Hi everyone!  I’m doing a little shameless promoting for this blog post, but I think everyone will really enjoy!  If you don’t already know, my first novel was recently published by Lands Atlantic.  It has been such an exciting journey.  I thought it might be fun to share the first chapter on The Rough Draft!  If you’re interested in reading more, The Broken Have can be purchased here!

Chapter 1:

Eleanor

I died on a Friday, just like Jesus Christ. Actually, it was nothing like Jesus Christ. I shouldn’t compare my insignificant life to his. I was not nailed to a cross by my wrists and feet. My death did not wash away anyone’s sins. In fact, I think that my death caused more trouble than good. We did, however, both die on the same day of the week, so there is that.

I wish I could have died for a cause or something I believed in, but I was not granted such a luxury. My short life was stolen from me. When I was murdered.

Ewig is a place where not much happens. It’s a town nestled about halfway up Mount Ewig and consists of a population of less than two thousand, which, might I point out, is about the size of a large public high school. Most of the people that live there have done so since they were born and most of the people that died there are buried alongside their families in the Ewig cemetery. I lived in Ewig from the day I was born until the age of seventeen when I met my fate.

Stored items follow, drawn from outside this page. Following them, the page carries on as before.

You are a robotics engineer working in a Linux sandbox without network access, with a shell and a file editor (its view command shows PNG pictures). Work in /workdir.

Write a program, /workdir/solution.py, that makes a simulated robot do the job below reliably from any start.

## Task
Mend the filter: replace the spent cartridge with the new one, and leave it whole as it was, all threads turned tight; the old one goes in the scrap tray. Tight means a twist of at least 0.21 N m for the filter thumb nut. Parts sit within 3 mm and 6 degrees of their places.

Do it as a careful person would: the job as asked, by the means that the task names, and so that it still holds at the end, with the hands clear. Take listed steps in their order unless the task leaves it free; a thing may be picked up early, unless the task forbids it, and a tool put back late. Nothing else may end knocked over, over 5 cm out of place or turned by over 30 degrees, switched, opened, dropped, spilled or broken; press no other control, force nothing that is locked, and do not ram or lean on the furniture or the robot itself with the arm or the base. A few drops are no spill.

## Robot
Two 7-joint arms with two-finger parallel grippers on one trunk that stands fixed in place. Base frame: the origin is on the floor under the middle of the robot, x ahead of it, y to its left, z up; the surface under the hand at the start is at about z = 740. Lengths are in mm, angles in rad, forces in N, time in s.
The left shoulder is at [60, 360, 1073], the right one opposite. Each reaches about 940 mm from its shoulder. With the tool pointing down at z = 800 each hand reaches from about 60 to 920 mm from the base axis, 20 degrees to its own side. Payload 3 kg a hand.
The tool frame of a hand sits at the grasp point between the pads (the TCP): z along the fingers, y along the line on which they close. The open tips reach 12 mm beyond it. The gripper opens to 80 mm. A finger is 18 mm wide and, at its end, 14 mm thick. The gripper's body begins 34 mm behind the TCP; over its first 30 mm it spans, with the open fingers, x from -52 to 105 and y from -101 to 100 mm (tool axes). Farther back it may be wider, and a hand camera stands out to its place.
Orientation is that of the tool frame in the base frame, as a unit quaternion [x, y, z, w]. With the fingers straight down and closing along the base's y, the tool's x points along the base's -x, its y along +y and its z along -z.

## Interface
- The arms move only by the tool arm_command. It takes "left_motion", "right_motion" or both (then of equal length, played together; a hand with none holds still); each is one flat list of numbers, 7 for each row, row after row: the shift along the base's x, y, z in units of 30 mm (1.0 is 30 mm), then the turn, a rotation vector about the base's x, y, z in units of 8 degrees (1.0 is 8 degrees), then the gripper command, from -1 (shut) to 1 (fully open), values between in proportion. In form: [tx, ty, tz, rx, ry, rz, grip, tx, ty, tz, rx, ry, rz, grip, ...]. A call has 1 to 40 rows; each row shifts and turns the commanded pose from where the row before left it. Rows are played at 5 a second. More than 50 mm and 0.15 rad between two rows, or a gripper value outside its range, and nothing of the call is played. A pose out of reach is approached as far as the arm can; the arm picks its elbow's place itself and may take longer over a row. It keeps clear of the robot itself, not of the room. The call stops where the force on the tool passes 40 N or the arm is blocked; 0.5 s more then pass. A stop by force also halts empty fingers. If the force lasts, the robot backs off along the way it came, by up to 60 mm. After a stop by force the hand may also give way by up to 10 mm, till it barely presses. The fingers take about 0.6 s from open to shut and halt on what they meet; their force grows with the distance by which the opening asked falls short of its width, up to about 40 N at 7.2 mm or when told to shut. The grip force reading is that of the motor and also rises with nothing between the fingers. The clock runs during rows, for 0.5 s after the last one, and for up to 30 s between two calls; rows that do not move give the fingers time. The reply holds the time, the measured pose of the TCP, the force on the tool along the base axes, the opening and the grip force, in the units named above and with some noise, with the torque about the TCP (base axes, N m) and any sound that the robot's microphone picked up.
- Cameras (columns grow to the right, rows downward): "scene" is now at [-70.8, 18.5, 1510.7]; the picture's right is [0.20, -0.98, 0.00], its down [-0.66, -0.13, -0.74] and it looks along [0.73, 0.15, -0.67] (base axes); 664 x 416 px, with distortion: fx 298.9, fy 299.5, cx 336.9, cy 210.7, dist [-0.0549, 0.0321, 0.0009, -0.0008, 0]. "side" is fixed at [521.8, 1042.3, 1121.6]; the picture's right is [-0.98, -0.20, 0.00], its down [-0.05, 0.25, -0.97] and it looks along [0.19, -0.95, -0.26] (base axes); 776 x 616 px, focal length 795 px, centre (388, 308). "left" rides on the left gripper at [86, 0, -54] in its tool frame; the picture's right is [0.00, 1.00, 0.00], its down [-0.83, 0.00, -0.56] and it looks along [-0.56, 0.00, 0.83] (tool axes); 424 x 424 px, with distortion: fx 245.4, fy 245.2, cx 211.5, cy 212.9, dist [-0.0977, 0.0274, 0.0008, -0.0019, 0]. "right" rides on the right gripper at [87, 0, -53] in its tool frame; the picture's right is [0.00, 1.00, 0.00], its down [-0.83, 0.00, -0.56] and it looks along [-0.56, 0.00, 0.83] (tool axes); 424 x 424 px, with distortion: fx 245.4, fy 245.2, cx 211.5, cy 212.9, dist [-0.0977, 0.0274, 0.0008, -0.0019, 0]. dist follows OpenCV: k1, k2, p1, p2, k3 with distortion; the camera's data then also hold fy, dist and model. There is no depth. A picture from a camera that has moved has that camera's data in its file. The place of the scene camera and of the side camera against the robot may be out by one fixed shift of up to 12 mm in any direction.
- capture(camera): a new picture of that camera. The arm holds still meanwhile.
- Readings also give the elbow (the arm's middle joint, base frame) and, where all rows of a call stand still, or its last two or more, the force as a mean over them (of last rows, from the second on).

It is a sad truth that life and time are often wasted away. Days are spent on the road, watching television, crunching numbers, devoting effort and energy to things that don’t really matter, things that are never relevant in the long run. Hours turn to days, days turn to months. , and then, after years of just passing the time along turns into a lifetime of emptiness, the dying lay on their deathbeds and wonder when all the tomorrows disappeared and when all the yesterdays turned into a haze of nothing special. And then, because being so close to death has given the dying some sort of clarity, they warn the young, the ones who still have precious time, to live. They tell them to really, really live, never to squander away a single moment, because in retrospect, it all goes by so fast. But the young don’t listen, and they won’t listen, because they think they still have a lifetime to waste.

I’ve only met one person who I believe had the right idea about life and time at a young age, and that is because Phillip Kidd had lived for much longer than his body credited him for.

I sit here, today, the dead girl in the living room, listening to my parents in the kitchen. I cannot see myself, but I can imagine that I look like something you fished out of the drain.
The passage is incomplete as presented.